When letters and printed materials were removed from the attic and sorted, one letter defied categorizing. It did not relate to the Mathers, Darien, or the National Parks. It was a letter sent from Paris on the 3rd of June 1869 by Samuel Henderson McPherson to his brother Theodore Horatius Nevin McPherson in Washington DC.

Reynolds McPherson (1794-1847) was the great-grandfather of Edward R. McPherson Jr., the husband of Bertha Mather McPherson. Reynolds McPherson had six sons. (The second son, John Williamson McPherson was Edward R. McPherson Jrs.’ grandfather.)
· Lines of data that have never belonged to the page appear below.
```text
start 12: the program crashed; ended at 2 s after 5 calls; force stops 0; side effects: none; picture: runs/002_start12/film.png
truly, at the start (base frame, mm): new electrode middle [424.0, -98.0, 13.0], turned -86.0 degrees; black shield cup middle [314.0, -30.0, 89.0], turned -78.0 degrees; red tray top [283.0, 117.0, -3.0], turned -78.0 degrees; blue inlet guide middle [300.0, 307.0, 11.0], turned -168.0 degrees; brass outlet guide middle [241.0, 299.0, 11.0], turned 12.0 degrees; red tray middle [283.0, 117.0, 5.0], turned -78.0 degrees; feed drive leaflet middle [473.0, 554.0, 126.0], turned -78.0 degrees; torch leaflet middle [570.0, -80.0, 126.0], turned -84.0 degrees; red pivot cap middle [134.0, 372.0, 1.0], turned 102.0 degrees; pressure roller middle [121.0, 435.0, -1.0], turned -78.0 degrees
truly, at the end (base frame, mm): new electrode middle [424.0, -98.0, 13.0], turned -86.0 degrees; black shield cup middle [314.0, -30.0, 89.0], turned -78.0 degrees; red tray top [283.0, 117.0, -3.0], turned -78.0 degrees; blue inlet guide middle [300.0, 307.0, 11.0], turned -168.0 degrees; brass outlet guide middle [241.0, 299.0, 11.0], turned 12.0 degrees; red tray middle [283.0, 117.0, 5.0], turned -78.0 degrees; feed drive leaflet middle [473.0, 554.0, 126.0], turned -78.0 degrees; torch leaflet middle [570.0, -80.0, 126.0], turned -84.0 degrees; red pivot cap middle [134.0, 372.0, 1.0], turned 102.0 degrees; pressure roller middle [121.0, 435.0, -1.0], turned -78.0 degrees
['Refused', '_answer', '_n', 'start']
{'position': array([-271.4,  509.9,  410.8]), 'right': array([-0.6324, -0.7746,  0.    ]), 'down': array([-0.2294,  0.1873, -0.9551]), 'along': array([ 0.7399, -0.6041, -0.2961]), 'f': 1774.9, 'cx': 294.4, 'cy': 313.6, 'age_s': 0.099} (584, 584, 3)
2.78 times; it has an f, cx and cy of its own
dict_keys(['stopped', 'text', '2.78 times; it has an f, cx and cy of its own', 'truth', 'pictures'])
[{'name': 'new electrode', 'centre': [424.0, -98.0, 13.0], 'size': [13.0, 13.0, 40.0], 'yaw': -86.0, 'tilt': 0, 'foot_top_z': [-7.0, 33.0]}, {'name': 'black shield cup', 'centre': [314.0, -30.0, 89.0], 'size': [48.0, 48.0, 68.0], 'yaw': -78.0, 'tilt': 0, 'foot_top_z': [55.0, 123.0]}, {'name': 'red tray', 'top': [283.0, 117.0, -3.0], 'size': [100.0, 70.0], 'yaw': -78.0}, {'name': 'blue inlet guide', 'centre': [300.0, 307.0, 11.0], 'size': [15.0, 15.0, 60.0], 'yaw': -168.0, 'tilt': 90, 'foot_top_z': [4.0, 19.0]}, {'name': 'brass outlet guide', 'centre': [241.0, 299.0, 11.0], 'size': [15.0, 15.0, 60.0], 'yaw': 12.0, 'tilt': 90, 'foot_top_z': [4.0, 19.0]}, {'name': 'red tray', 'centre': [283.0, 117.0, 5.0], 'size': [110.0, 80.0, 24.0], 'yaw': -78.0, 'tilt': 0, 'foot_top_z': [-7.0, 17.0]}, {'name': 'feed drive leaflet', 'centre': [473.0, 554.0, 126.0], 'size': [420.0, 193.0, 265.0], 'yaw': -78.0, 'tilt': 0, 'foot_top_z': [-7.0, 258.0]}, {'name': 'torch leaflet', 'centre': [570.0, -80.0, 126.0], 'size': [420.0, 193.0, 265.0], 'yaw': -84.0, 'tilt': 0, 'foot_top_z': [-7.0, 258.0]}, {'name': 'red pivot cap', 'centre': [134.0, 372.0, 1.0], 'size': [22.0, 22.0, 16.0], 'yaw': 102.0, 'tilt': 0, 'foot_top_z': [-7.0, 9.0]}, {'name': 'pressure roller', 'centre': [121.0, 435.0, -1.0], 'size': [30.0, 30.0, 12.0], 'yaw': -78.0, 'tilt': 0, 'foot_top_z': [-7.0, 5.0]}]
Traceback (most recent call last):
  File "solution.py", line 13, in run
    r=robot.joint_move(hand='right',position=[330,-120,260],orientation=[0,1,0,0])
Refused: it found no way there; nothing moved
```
The ten-page handwritten letter offers a look at the mores, etiquette, prejudices, and considerations of the time. The letter begins as Sam, the youngest son of Reynolds McPherson, speaks to Theodore about their brother Edward’s (George Edward McPherson) recent engagement…

I received your letter yesterday of the 20th of May and also one from Ed. Ed is indeed engaged to be married, so he tells as he did you. I have met Miss Higginson and think her a very nice lady, but not at all handsome. I only met her once and of course can form no opinion of her merits. She seemed to me to be a lady of great gentleness and sweetness of disposition… I know nothing about her family connections, but think that she is a niece of Dr. Ting’s (sic) of New York, the Episcopal minister of low-church notoriety. I am not certain about this but think it strange that Edward did not inform something about her family connections…

OF NOTE: The Dr. Ting referred to was Stephen Higginson Tyng, Jr., son of the Reverend Stephen Tyng for whom Stephen Tyng Mather received his middle name. In 1868 Dr.Tyng Jr. was embroiled in a trial held by the Episcopal Diocese of New York for violating specific canons of the Church.

ALSO OF NOTE: George Edward McPherson did marry Lucy Maynard Higginson less

than a year after Sam’s letter, on 2 May 1870.

Sam continues with suggestions for Theodore (1836-1900) as well…

…You should yourself when you can see your way clear marry. You have time yet but still I am satisfied you would live much happier with a charming and devoted companion. Life is a reality and I think the married state is the normal condition of man and woman…”

OF NOTE: Theodore H.N. McPherson never married.

Sam then goes on to discuss certain Americans in Paris…

…I see a great many gay and worldly women (Americans) abroad. Oh what trash “shoddy contracts” have thrown up on the face of society. You see it here. cold, selfish, and ignorant-nothing but their money to recommend them.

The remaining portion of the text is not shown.